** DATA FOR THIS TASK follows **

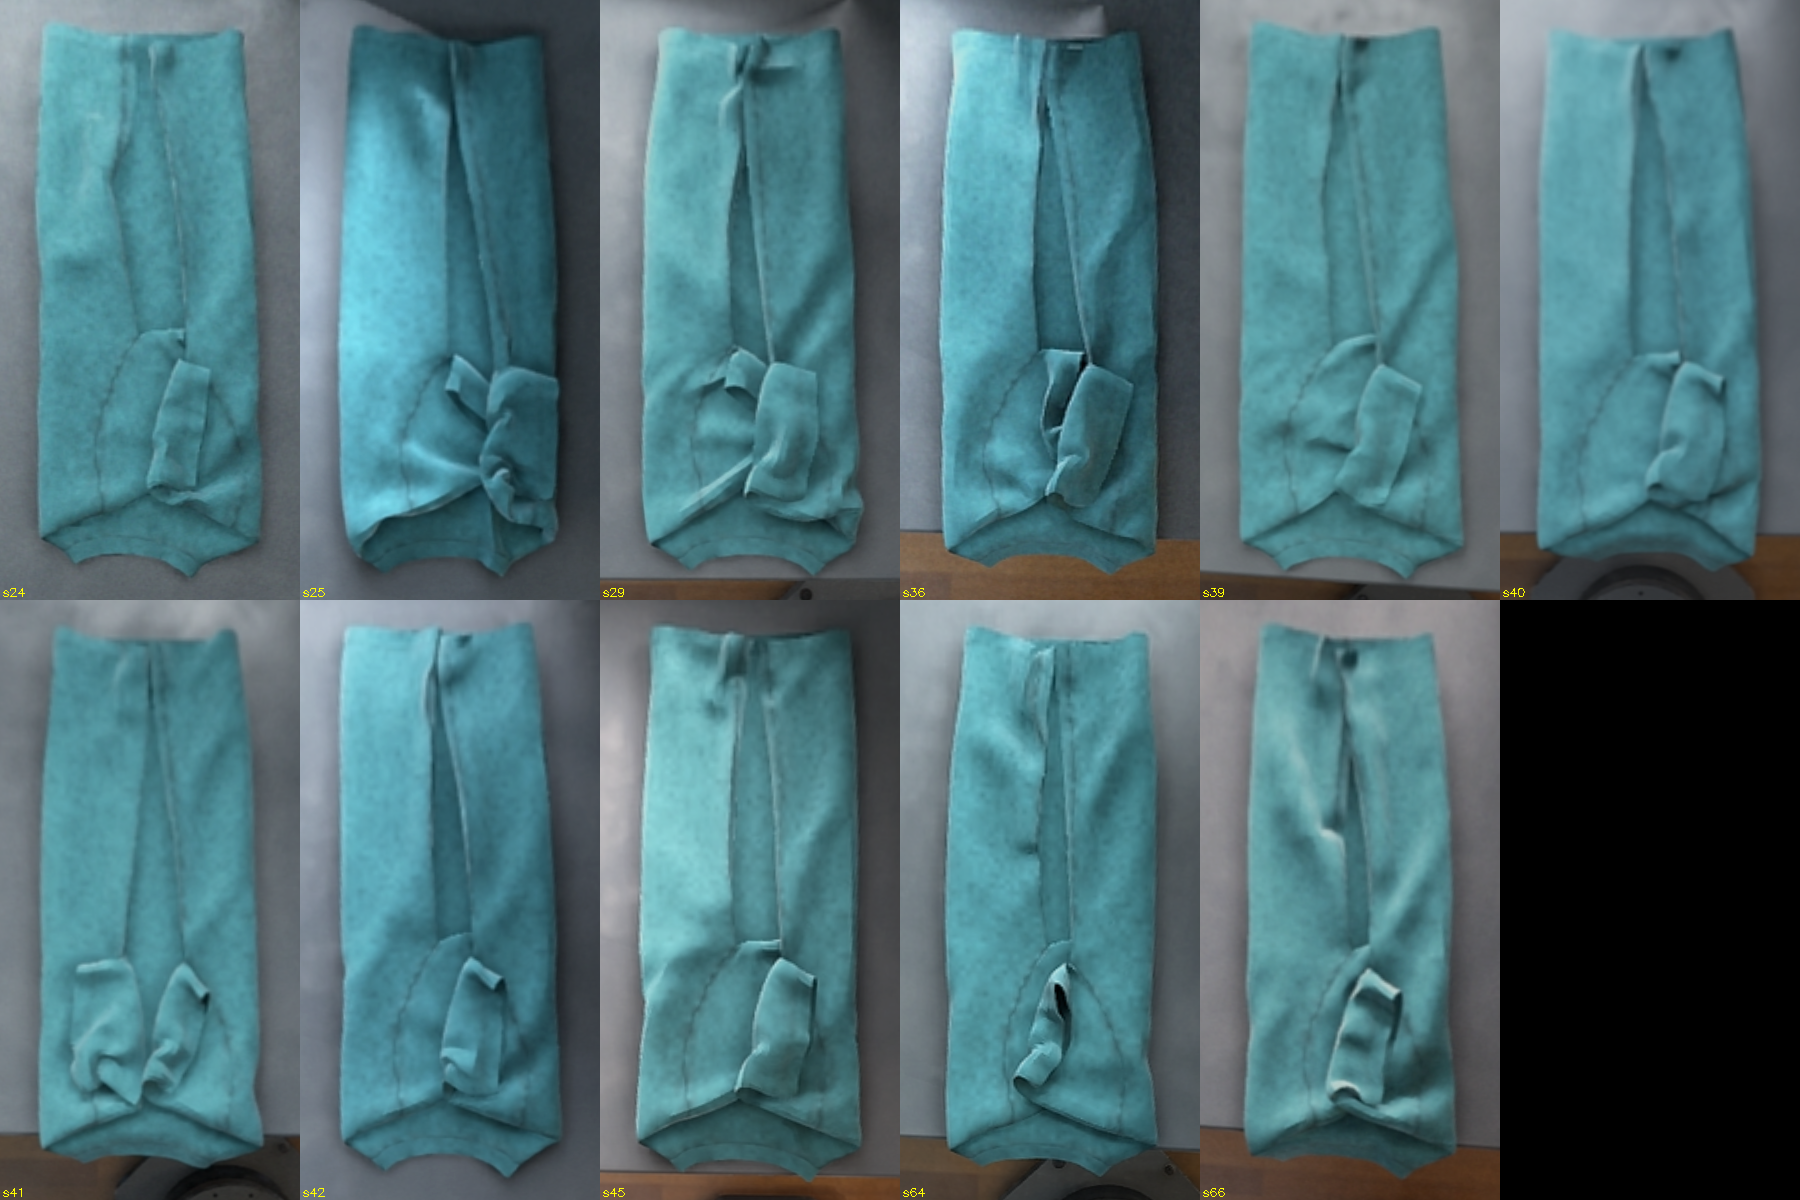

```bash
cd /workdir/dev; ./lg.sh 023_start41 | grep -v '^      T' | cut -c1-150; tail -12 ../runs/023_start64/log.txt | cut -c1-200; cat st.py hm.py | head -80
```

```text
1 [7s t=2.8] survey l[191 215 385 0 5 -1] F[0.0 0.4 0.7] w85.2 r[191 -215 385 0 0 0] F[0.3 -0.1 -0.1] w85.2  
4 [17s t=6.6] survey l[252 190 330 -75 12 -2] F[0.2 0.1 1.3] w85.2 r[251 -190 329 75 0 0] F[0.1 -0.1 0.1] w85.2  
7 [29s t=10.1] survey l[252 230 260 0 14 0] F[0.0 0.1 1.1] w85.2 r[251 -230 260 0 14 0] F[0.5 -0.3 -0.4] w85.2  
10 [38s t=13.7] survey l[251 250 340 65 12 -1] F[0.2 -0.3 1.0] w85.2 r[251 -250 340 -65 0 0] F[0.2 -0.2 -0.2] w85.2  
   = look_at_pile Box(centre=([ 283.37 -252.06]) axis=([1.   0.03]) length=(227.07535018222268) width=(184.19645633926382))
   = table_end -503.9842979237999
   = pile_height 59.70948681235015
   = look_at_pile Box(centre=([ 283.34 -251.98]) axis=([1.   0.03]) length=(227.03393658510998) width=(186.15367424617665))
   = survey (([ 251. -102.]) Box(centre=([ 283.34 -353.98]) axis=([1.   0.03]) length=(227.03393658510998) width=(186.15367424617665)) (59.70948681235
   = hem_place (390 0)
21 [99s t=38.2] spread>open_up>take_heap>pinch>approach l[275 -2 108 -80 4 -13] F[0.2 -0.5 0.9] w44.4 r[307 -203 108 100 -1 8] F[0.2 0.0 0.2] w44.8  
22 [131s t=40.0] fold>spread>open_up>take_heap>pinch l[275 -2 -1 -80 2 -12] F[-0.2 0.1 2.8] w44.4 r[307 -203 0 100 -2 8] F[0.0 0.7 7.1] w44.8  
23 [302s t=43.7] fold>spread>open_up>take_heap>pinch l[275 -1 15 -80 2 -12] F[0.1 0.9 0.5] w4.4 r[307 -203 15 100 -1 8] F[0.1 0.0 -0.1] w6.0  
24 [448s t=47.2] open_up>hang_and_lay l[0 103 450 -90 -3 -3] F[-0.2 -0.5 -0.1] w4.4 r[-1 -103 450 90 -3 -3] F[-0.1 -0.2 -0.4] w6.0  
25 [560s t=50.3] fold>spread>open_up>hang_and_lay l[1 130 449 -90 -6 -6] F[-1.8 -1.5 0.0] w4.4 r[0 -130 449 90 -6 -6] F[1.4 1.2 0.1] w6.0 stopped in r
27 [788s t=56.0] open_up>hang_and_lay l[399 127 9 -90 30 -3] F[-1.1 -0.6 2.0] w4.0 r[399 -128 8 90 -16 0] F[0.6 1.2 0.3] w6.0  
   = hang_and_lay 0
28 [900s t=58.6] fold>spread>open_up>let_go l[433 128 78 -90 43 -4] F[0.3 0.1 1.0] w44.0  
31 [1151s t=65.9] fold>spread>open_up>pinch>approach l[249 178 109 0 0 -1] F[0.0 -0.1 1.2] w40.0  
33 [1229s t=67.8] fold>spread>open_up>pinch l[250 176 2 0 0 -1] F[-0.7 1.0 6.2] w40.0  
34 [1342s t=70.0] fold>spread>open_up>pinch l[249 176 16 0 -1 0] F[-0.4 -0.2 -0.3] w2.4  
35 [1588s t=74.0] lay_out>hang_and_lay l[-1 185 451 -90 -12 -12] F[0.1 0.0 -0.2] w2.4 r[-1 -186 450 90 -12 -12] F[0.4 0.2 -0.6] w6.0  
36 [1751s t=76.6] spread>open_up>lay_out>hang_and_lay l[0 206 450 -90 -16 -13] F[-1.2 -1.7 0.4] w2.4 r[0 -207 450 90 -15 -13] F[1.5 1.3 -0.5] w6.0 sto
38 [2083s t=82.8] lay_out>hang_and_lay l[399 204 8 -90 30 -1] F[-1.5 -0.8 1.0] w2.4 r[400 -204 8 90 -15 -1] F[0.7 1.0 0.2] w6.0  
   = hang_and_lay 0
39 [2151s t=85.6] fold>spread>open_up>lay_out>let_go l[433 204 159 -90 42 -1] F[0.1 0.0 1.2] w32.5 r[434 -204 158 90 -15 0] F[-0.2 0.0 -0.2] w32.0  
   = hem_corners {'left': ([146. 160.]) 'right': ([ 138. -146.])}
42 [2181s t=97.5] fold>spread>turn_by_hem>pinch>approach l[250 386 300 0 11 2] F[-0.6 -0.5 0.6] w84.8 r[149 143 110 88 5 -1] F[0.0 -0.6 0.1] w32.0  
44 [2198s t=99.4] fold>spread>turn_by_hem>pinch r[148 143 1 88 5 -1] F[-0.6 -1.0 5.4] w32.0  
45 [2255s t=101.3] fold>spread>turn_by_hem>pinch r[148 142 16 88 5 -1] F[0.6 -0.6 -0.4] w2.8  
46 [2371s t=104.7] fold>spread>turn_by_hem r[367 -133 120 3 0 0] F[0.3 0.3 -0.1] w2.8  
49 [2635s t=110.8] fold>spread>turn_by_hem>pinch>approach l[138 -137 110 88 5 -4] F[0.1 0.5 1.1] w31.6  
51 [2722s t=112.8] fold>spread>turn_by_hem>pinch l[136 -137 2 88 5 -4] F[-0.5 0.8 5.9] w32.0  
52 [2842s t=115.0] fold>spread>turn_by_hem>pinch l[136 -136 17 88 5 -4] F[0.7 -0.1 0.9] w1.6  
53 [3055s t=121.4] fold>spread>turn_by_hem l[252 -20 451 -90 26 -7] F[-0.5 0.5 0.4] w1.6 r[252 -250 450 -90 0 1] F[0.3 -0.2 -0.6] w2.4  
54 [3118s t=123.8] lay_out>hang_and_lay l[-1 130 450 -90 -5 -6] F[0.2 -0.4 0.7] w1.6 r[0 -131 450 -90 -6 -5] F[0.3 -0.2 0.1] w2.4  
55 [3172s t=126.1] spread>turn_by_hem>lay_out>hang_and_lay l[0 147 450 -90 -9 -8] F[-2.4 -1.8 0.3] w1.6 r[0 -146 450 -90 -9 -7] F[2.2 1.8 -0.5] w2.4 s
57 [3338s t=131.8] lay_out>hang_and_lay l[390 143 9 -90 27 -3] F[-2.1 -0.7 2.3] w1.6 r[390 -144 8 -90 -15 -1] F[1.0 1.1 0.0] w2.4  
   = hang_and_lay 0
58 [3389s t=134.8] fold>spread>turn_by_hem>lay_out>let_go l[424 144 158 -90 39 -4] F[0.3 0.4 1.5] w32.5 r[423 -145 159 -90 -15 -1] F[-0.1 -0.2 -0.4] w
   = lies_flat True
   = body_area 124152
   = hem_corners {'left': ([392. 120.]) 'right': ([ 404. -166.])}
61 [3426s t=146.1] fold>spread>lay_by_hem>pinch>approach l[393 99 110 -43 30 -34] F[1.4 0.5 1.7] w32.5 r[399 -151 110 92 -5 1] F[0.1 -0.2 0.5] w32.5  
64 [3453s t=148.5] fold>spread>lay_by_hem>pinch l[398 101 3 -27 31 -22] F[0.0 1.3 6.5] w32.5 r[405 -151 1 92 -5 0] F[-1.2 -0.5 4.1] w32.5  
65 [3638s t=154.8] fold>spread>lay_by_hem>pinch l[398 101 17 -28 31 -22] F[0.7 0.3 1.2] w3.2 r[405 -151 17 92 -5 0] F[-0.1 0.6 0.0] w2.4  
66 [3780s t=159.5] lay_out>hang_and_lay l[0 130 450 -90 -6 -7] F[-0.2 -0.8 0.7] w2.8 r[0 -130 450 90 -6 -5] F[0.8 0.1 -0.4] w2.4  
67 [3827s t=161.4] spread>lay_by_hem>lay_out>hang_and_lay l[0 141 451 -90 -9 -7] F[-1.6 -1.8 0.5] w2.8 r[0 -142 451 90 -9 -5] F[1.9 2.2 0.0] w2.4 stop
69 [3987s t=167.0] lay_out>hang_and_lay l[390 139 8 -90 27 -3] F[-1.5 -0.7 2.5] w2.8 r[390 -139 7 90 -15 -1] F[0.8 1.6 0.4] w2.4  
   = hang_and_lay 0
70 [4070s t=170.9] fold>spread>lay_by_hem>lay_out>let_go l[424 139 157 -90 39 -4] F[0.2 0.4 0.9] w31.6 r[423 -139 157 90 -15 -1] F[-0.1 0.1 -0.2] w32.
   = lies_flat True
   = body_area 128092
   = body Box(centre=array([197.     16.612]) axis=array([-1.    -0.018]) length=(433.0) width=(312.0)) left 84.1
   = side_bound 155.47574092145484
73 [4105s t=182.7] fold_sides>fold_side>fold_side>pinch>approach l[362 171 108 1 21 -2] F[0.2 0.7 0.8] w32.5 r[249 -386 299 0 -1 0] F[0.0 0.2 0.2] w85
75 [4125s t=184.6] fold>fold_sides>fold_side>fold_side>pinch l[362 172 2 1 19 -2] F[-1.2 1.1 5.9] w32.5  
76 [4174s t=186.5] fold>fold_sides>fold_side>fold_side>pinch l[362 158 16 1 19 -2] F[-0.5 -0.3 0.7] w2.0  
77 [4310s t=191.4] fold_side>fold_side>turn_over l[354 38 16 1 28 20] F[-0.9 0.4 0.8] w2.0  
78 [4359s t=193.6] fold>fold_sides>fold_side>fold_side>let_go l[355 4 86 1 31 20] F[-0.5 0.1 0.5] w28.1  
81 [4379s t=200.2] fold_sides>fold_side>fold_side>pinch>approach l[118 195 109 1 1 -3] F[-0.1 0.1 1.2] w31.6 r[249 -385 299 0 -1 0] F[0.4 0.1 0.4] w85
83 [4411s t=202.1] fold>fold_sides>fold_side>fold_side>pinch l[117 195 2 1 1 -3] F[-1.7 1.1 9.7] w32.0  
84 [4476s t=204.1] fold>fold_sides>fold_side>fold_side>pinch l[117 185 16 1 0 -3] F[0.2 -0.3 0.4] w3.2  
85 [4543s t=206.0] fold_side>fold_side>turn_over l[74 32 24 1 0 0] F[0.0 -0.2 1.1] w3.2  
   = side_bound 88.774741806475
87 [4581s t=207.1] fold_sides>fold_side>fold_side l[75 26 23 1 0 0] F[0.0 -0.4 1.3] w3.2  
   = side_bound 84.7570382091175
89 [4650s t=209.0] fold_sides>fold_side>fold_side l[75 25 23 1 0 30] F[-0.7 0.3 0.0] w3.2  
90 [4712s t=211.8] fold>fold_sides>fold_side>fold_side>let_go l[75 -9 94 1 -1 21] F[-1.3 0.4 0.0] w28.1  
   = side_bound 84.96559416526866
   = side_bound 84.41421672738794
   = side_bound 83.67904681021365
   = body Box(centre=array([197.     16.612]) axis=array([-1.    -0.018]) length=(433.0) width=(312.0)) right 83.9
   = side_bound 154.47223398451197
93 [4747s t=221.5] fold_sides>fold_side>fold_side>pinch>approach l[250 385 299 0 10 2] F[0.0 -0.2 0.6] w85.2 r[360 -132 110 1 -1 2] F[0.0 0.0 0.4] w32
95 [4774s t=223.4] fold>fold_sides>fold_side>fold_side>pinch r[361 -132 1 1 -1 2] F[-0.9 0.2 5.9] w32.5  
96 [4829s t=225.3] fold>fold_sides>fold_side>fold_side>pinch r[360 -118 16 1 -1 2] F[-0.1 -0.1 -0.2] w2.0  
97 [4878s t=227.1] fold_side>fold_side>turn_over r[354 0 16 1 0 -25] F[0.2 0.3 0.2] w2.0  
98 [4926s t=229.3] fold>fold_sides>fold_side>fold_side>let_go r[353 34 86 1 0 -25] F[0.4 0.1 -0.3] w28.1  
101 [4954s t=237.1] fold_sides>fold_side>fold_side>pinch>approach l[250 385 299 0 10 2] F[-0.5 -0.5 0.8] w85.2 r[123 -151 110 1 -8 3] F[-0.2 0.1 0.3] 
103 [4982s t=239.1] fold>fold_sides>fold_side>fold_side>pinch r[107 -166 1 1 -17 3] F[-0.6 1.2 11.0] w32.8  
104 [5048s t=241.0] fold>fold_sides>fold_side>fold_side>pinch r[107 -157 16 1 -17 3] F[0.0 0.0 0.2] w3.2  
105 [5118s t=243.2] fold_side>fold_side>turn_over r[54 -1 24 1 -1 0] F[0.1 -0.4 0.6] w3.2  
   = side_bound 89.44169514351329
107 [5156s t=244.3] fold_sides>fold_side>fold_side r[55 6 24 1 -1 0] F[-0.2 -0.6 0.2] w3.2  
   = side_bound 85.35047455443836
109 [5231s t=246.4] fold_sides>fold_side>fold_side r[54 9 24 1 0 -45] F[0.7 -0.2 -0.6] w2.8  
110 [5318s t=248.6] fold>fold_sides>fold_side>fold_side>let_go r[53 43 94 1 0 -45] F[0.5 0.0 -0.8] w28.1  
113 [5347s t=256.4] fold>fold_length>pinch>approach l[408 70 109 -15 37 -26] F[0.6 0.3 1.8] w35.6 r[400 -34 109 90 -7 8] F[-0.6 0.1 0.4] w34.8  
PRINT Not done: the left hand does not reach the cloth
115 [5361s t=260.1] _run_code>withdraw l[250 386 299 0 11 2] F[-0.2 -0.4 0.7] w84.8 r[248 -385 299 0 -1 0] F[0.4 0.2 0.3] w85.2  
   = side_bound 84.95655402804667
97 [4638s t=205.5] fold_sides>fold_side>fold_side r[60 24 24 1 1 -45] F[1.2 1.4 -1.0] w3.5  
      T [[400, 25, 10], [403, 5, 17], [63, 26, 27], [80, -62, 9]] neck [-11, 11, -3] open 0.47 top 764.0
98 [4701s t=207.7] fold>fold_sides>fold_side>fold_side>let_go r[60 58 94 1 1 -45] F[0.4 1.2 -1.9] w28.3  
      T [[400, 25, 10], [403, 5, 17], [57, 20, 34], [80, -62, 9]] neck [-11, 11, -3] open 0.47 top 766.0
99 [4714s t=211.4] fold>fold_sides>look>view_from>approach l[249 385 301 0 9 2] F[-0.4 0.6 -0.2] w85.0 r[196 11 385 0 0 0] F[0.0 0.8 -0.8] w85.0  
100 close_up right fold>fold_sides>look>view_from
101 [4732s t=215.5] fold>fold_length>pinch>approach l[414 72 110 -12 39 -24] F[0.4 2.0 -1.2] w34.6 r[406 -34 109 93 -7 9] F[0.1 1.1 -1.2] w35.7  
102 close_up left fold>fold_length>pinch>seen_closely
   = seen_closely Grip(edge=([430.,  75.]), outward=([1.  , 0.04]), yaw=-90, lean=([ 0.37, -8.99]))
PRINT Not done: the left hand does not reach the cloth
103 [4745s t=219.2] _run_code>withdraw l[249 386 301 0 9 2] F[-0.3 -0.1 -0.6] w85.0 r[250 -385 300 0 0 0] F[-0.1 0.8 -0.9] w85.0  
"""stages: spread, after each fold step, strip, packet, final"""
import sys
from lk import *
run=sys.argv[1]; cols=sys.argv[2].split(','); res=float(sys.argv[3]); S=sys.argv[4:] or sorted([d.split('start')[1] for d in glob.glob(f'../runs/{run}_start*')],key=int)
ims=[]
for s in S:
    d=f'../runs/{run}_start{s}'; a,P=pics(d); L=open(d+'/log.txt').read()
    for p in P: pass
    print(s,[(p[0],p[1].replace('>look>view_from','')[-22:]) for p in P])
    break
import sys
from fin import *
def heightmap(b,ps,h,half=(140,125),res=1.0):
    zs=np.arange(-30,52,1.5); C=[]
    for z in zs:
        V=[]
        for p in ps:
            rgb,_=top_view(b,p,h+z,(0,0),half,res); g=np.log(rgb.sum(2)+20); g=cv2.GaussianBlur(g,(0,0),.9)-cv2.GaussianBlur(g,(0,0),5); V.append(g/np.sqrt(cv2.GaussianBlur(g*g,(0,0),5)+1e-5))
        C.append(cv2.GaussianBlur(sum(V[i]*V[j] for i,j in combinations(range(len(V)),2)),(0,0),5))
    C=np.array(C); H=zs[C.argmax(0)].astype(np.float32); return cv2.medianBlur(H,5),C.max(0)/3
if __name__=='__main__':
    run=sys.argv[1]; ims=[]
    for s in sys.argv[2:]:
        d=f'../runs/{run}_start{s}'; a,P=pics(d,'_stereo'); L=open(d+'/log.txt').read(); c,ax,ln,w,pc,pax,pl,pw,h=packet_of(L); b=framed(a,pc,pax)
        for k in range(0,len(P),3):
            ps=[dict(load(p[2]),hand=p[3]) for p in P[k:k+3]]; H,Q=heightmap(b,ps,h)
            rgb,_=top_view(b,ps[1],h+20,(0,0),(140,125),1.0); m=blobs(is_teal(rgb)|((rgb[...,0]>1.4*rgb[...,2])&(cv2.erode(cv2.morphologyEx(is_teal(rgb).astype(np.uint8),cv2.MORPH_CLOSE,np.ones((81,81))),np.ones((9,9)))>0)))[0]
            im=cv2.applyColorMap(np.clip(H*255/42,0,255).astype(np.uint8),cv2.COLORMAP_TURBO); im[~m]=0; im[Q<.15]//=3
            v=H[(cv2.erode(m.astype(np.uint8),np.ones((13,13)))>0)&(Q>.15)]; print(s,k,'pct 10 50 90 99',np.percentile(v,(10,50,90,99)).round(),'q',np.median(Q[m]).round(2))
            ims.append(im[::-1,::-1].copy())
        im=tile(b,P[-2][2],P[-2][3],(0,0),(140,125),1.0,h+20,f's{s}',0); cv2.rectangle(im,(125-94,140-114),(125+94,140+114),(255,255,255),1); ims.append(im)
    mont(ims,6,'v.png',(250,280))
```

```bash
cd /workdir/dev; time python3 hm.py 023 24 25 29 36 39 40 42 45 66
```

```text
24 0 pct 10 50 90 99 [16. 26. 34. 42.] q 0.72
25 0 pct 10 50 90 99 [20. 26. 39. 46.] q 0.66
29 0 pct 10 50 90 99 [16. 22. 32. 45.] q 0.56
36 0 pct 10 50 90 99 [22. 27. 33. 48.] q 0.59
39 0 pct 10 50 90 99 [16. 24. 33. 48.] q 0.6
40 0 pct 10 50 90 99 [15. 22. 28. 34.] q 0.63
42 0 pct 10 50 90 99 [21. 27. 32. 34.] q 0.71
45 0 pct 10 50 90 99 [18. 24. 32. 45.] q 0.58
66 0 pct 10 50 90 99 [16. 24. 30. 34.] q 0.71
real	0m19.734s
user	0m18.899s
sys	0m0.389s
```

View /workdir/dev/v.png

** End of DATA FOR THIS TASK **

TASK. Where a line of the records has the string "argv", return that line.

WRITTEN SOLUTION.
run=sys.argv[1]; cols=sys.argv[2].split(','); res=float(sys.argv[3]); S=sys.argv[4:] or sorted([d.split('start')[1] for d in glob.glob(f'../runs/{run}_start*')],key=int)
    run=sys.argv[1]; ims=[]
    for s in sys.argv[2:]:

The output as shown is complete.